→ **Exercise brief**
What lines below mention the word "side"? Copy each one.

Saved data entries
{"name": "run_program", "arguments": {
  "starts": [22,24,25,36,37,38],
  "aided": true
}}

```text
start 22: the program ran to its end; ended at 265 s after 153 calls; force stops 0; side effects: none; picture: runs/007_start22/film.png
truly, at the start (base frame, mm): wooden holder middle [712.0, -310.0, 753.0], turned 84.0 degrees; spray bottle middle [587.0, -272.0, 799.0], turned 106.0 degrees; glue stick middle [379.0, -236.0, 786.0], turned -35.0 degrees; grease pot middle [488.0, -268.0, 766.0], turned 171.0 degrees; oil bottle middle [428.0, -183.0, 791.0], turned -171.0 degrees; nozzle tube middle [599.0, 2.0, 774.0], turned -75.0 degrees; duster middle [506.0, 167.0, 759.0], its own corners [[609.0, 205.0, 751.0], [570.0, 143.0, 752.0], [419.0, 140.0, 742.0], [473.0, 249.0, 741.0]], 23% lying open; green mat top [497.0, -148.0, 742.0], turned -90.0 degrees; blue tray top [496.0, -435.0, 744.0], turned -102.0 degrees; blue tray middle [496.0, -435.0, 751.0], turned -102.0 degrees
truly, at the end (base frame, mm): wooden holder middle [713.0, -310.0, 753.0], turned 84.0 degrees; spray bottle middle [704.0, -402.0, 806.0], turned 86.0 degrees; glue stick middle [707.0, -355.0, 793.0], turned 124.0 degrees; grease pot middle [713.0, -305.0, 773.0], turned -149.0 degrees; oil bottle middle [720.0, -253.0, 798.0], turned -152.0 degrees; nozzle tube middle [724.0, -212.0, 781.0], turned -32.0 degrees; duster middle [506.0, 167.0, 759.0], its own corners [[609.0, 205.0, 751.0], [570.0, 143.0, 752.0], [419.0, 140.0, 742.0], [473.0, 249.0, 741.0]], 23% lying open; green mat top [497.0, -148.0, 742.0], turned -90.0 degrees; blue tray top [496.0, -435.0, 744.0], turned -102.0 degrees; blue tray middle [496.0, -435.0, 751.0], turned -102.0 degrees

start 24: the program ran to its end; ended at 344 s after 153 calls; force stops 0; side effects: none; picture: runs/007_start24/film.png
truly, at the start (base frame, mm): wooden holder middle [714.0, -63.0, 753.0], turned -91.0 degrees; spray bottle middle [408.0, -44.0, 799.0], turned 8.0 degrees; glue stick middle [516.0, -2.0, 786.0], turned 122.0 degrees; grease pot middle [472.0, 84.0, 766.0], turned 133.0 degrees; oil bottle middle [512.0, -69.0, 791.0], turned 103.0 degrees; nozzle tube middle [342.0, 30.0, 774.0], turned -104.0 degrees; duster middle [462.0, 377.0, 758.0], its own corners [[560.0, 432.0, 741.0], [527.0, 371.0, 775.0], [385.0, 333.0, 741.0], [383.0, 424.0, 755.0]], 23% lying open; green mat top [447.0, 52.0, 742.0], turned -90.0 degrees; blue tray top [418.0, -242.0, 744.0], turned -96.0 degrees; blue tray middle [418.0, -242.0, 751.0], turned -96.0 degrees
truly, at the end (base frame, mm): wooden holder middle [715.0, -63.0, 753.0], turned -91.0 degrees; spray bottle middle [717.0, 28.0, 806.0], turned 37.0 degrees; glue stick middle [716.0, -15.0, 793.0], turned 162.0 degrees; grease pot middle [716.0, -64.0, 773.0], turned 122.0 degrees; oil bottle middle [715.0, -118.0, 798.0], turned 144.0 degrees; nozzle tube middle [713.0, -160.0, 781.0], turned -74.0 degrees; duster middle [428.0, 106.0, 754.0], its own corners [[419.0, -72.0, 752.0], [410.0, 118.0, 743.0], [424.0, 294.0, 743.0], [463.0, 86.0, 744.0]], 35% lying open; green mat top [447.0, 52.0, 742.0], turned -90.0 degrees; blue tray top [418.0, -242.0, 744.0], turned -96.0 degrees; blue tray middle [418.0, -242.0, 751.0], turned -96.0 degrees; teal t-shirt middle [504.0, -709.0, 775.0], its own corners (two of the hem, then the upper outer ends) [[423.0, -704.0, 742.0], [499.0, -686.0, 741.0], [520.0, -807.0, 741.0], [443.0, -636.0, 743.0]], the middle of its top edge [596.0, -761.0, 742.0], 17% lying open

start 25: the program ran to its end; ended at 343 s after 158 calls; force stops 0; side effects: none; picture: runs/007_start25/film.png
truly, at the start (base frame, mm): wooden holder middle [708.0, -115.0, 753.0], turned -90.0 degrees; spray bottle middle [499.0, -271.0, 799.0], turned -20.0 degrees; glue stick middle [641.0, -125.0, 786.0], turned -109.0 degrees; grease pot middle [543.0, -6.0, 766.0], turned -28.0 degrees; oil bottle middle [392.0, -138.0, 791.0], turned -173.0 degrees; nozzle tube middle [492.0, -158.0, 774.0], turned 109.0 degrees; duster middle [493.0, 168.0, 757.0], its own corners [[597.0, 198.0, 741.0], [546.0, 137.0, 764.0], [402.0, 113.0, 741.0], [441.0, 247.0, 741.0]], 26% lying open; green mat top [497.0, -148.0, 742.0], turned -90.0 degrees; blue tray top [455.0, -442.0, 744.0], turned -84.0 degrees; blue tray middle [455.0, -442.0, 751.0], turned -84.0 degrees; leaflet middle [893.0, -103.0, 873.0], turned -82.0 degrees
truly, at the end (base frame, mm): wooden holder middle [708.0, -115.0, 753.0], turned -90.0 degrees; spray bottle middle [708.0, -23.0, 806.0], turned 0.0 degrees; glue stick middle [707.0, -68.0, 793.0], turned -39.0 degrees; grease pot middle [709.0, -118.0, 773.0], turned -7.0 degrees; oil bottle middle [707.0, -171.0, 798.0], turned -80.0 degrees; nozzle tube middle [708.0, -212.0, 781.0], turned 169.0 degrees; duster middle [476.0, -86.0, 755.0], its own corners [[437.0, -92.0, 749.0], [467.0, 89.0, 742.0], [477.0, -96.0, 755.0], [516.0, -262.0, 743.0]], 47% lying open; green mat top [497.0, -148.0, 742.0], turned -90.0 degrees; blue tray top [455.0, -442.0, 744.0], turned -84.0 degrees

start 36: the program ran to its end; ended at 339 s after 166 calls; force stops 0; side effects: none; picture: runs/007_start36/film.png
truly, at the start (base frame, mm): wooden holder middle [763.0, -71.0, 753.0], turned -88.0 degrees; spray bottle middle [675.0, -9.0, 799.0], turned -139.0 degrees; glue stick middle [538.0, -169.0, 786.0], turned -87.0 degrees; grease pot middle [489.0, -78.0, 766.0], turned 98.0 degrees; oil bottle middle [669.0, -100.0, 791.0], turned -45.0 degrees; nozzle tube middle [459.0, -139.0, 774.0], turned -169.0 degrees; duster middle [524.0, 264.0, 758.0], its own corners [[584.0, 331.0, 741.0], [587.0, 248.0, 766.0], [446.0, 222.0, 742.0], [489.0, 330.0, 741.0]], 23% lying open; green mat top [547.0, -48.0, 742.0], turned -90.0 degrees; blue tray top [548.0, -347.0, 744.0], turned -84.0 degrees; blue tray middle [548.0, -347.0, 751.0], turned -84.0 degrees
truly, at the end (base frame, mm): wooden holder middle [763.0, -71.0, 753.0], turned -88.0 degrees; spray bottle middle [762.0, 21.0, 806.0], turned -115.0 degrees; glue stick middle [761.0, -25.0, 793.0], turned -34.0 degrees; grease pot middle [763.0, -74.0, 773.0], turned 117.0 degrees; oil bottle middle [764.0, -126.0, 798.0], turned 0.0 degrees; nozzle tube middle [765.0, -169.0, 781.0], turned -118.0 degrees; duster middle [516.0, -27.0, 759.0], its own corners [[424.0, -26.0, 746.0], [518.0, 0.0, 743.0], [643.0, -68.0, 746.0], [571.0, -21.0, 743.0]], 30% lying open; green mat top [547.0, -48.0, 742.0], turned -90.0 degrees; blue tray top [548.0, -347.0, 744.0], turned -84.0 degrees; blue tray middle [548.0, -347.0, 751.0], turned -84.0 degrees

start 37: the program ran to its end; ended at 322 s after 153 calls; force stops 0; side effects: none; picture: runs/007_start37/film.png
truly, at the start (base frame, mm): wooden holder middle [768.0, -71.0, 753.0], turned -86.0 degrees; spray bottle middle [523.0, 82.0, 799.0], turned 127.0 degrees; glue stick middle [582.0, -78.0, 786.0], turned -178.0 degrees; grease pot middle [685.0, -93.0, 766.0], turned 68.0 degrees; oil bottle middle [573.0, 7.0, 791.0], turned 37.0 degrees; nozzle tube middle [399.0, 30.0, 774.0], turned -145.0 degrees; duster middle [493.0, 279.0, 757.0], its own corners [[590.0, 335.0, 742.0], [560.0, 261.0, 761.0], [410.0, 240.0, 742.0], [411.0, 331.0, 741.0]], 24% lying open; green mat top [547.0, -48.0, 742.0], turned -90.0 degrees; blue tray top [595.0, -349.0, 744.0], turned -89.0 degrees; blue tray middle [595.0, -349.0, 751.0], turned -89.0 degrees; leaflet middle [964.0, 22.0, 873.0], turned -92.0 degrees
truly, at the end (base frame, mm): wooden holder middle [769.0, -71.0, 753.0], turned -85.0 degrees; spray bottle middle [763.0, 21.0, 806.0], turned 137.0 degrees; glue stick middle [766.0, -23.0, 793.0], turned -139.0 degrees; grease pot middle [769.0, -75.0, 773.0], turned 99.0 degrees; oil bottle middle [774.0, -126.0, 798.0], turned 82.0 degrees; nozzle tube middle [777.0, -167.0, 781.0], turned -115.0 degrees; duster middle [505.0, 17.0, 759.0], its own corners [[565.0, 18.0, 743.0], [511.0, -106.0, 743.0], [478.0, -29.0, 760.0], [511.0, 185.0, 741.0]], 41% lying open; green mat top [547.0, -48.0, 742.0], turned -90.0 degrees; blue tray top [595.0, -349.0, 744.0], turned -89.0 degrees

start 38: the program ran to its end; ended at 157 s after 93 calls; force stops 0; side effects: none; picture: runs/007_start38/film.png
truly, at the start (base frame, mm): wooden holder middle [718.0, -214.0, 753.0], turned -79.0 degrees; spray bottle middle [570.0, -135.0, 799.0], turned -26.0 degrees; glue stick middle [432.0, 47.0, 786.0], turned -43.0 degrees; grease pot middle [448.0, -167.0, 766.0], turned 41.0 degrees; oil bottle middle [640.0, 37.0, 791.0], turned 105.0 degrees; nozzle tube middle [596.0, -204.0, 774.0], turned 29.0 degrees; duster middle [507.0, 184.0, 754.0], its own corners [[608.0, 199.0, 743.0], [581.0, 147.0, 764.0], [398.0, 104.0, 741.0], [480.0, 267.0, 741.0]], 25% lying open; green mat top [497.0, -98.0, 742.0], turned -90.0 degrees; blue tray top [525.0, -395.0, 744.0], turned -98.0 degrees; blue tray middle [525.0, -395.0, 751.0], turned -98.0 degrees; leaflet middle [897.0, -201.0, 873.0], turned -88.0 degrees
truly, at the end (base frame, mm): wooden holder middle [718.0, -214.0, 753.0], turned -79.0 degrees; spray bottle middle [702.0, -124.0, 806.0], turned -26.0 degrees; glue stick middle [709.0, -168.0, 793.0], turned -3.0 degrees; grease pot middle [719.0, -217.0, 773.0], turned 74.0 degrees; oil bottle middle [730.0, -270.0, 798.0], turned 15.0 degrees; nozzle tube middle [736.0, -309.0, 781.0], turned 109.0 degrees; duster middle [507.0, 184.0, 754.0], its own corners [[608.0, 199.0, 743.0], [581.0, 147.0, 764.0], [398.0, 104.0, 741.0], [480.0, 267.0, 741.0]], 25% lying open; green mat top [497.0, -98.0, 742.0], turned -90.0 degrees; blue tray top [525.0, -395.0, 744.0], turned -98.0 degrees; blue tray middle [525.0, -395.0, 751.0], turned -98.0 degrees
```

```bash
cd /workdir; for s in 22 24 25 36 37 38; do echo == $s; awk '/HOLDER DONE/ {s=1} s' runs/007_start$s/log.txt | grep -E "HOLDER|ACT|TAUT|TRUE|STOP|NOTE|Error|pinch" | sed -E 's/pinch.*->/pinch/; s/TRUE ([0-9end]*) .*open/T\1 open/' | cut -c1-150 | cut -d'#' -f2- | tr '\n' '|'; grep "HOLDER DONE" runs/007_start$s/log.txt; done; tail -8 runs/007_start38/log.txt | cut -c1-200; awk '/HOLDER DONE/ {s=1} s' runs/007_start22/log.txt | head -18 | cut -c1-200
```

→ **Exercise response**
start 22: the program ran to its end; ended at 265 s after 153 calls; force stops 0; side effects: none; picture: runs/007_start22/film.png
start 24: the program ran to its end; ended at 344 s after 153 calls; force stops 0; side effects: none; picture: runs/007_start24/film.png
start 25: the program ran to its end; ended at 343 s after 158 calls; force stops 0; side effects: none; picture: runs/007_start25/film.png
start 36: the program ran to its end; ended at 339 s after 166 calls; force stops 0; side effects: none; picture: runs/007_start36/film.png
start 37: the program ran to its end; ended at 322 s after 153 calls; force stops 0; side effects: none; picture: runs/007_start37/film.png
start 38: the program ran to its end; ended at 157 s after 93 calls; force stops 0; side effects: none; picture: runs/007_start38/film.png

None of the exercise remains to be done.